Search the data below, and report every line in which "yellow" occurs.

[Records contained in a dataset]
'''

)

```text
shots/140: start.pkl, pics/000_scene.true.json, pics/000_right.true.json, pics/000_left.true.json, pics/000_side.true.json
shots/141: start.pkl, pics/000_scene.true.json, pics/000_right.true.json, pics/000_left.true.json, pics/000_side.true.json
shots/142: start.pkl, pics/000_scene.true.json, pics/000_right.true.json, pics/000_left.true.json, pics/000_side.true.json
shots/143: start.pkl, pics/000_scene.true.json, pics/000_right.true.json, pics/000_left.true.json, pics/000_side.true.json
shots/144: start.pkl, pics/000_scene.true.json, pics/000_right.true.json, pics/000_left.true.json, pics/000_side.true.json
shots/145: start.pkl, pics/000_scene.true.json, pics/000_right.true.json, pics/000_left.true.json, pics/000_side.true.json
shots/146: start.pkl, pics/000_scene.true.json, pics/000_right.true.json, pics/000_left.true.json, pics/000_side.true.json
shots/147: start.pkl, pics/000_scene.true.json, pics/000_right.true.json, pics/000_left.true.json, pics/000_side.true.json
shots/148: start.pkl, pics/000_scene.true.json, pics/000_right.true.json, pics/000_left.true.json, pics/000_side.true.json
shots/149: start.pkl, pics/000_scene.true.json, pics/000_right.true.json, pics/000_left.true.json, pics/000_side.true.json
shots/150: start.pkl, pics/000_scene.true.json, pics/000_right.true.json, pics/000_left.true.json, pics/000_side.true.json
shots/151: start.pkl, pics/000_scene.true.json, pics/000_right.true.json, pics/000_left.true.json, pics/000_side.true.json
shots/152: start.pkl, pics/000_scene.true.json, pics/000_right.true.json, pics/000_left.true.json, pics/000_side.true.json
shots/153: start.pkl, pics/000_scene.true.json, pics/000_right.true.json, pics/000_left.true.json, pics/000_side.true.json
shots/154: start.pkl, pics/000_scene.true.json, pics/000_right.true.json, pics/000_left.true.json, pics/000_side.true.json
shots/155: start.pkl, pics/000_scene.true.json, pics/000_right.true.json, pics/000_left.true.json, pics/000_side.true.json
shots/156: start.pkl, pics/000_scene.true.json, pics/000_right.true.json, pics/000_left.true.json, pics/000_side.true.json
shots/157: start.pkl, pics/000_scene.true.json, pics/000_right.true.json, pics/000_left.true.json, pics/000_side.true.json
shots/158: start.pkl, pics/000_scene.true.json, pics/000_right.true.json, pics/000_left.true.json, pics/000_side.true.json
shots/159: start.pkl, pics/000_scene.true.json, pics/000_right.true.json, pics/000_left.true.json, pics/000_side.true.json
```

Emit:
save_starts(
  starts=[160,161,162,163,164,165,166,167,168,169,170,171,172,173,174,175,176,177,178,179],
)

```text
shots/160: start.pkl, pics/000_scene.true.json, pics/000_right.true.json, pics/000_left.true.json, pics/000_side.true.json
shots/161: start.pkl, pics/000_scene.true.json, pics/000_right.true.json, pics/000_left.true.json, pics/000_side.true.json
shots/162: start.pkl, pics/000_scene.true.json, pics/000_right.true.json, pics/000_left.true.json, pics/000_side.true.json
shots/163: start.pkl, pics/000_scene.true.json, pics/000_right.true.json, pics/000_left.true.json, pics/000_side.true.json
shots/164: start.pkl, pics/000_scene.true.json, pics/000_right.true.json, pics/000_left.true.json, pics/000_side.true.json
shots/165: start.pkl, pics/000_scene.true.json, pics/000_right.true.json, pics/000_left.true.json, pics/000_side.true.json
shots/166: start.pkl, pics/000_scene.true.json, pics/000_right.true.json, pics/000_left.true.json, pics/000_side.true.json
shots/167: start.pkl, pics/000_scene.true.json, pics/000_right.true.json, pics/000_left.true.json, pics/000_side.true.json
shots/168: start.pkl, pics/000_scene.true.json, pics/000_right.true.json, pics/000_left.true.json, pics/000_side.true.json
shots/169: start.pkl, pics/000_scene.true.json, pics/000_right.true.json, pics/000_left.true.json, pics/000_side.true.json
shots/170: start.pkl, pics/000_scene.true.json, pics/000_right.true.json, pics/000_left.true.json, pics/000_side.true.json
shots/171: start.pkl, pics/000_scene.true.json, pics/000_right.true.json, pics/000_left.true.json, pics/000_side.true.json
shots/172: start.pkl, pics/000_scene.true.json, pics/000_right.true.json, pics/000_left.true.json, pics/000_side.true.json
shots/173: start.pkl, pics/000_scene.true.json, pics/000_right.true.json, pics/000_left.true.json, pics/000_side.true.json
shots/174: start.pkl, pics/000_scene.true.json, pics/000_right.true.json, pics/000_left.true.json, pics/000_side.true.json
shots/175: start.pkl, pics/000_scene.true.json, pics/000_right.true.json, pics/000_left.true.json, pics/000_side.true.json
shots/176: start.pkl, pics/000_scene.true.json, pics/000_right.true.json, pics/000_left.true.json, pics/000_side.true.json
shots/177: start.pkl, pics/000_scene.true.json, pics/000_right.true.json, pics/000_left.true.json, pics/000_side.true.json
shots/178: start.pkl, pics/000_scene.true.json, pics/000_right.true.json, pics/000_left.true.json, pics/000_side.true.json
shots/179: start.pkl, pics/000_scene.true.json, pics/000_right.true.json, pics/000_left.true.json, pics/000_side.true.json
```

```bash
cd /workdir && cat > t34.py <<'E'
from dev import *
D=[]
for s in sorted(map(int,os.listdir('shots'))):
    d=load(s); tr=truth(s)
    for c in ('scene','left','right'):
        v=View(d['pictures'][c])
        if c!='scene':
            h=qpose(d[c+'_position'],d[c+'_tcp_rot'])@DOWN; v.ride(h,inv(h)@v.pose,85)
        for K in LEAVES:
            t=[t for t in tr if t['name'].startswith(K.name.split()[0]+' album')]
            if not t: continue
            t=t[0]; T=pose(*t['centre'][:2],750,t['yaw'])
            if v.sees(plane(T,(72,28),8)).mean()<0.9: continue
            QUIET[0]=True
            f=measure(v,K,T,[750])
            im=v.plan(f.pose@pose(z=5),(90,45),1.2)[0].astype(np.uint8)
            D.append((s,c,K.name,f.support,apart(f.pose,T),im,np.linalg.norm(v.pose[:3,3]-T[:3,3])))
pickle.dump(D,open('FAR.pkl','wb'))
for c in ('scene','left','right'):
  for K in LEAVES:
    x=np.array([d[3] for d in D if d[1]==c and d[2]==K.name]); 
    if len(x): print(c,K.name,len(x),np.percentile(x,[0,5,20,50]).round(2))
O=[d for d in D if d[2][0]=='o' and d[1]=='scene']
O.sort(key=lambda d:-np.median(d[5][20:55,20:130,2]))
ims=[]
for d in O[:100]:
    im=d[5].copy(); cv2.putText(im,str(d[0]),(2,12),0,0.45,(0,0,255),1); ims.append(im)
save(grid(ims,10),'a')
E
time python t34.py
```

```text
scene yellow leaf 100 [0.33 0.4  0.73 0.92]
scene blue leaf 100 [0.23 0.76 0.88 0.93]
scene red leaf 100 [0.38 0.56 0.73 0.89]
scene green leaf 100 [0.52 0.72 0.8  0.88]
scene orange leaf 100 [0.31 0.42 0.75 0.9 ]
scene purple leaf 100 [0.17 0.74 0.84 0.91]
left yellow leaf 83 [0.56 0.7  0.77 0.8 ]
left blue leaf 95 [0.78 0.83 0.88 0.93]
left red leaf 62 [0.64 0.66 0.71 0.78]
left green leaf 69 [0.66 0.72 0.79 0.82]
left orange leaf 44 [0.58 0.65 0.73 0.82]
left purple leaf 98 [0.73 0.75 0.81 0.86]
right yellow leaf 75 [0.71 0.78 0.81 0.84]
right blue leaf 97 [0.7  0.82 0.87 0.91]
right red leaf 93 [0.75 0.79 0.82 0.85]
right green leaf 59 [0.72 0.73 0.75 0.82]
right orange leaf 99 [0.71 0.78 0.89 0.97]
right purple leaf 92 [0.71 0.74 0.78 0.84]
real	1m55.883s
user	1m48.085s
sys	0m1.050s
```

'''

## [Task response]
scene yellow leaf 100 [0.33 0.4  0.73 0.92]
left yellow leaf 83 [0.56 0.7  0.77 0.8 ]
right yellow leaf 75 [0.71 0.78 0.81 0.84]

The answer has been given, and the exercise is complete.